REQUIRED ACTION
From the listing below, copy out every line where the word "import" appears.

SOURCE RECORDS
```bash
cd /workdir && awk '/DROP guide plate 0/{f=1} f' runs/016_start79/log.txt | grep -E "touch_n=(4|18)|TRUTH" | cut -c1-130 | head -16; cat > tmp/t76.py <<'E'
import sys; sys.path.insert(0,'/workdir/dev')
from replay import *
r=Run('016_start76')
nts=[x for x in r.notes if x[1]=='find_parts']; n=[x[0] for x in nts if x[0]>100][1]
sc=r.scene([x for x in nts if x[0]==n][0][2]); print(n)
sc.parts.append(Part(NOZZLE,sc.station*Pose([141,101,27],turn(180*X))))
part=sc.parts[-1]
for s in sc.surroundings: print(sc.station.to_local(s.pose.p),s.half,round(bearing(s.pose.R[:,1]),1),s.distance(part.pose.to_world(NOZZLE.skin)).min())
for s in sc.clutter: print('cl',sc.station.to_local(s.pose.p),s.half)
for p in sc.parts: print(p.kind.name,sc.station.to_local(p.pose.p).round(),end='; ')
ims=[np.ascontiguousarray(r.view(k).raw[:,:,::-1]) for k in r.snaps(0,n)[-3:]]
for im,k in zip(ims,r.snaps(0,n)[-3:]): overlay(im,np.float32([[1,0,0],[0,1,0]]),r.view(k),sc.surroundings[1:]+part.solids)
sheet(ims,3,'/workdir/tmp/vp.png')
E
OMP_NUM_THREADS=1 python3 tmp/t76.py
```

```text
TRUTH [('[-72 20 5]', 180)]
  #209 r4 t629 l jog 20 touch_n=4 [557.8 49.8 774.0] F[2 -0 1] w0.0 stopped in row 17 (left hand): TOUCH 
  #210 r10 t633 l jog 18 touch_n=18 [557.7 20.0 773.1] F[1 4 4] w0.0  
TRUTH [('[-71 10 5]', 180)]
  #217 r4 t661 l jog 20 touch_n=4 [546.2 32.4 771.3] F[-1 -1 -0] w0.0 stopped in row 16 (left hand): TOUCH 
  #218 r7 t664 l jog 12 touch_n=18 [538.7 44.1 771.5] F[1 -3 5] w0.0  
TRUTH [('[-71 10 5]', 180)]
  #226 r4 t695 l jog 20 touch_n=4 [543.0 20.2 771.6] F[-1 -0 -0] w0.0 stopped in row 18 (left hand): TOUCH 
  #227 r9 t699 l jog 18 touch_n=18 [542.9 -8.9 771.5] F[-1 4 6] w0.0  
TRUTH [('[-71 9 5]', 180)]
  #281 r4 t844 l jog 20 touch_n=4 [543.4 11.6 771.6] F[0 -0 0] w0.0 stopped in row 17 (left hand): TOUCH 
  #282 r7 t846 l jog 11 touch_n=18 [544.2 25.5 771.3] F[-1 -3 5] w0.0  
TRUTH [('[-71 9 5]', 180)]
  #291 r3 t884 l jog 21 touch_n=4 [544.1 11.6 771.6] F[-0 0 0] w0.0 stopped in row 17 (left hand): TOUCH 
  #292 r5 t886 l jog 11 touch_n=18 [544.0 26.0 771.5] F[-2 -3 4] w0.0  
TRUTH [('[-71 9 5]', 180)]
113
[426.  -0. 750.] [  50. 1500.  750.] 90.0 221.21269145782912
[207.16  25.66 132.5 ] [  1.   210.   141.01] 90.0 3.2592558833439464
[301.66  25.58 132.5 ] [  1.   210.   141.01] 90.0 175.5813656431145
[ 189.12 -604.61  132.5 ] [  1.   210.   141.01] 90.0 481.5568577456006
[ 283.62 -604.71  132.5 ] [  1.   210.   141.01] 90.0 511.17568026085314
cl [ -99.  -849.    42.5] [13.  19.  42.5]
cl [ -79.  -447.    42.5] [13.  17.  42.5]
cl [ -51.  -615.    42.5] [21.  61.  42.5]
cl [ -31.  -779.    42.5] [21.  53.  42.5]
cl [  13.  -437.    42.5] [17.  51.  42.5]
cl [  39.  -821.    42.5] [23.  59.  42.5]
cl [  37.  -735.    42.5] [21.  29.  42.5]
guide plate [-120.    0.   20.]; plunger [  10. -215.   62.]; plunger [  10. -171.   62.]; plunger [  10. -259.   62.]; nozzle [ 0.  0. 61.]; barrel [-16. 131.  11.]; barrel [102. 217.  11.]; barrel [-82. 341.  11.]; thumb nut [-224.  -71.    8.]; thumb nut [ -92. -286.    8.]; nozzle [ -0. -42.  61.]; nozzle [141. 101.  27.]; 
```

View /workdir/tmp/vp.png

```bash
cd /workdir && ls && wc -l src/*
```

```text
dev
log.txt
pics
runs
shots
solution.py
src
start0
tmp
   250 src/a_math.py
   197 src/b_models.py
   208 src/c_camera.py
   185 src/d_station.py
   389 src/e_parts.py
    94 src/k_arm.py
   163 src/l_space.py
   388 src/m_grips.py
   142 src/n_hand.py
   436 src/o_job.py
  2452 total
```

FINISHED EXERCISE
import sys; sys.path.insert(0,'/workdir/dev')
from replay import *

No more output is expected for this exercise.